A Georgia school district is letting coaches use the football program to promote religion to the students, so the American Humanist Association very properly told the district that’s a violation of the Establishment clause. Result? Accusations that the American Humanist Association is bullying the students. Oh yeah? What about the coaches?
Acting on behalf of an unnamed Hall County citizen, the AHA accused the county of violating the First Amendment by allowing Gainesville’s Chestatee High School football coaches to organize team prayers and promote biblical messages on team documents and pre-game banners.
“At times, the head coach has led the prayers, which is an egregious violation of the Establishment Clause,” the AHA alleged in a letter to school officials Tuesday. “This involvement in prayer as a ‘participant, an organizer, and a leader’ would unquestionably ‘lead a reasonable observer to conclude that he was endorsing religion.’”
In response to the complaint, hundreds of Gainesville community members gathered in the middle of the CHS football field for an impromptu prayer rally on Wednesday and Thursday.
[Rep. Doug Collins (R-Ga.)], a chaplain in the U.S. Air Force Reserve and a former Baptist pastor, defended the school’s religious practices in a statement Wednesday, accusing the AHA of bullying students.
It’s the coaches and the district who are bullying. They’re the ones with the power in this situation.
“The liberal atheist interest groups trying to bully Chestatee High School kids say they have a reason to believe that expressions of religious freedom are ‘not an isolated event’ in Northeast Georgia,” Collins said. “They’re right. In Hall County and throughout Georgia’s 9th district, we understand and respect the Constitution and cherish our right to worship in our own way.”
Oh but that’s just what they’re not doing. Of course they have the right to worship in their own way; what they don’t have is the right to impose that on all students in their control in school hours on school property.
AHA legal director David Niose criticized Collins for “name-calling” and accused the conservative lawmaker of “grandstanding” in a statement to The Huffington Post Friday.
“Collins apparently doesn’t need to investigate facts or consider the legitimacy of complaints from religious minorities — he just dismisses them,” Niose said. “Obviously, he is pandering to the worst emotions and fears of his constituents. True leadership would step up and show genuine concern for everyone, including religious minorities.”
Since the AHA filed its complaint on Tuesday, the group has “received numerous communications” from other residents expressing concern over “the religious domination of the culture” in Hall County schools, according to Niose.
See? That’s the bullying.
Tessa says
Interesting that “our way” always seems to mean “demanding everybody around us do it our way, too.” They can’t seem to fathom that not everybody around them shares their beliefs. Or they do fathom it but think they should shut up.

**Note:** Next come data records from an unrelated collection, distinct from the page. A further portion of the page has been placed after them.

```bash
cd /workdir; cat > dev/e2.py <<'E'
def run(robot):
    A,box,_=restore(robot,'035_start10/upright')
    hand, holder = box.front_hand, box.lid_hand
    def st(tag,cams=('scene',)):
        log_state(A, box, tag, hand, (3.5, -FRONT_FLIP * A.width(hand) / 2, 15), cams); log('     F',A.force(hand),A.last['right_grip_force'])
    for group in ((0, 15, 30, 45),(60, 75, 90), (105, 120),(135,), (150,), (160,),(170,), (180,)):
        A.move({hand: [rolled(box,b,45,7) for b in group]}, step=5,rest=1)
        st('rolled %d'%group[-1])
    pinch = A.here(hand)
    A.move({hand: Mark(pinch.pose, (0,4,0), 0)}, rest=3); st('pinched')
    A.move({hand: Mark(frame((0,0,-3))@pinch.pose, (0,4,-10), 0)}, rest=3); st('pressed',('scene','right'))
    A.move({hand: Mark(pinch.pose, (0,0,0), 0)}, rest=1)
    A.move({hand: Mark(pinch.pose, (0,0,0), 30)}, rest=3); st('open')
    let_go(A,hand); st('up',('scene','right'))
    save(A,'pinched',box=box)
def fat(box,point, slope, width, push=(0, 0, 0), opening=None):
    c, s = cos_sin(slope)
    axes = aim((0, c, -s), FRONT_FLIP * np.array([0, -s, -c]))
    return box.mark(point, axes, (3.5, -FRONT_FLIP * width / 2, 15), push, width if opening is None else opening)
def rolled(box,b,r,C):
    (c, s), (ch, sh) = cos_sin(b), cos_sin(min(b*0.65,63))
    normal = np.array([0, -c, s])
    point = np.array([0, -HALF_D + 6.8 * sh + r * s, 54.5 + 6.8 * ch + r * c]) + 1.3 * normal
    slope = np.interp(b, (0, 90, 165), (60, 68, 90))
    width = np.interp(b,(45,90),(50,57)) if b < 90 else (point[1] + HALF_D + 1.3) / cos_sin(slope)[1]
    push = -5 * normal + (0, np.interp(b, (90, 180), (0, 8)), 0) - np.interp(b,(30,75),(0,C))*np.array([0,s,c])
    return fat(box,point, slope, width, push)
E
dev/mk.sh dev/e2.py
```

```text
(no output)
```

Of course they aren’t actually concerned for religious minorities.
Pierce R. Butler says
Minus one point for AHA & Niose for that “no true leadership” fallacy.
Ed says
That is one of the most annoying attitudes of some religious people. The assumption that there is some general consensus (at least among people who seem “normal” to them) about correct religious belief.
They come up and talk to someone they hardly know anything about as if that person was definately a member of their religion or at least a very similar one. I don’t even mind people talking to me about their beliefs if they bother to know where I’m coming from instead of just assuming.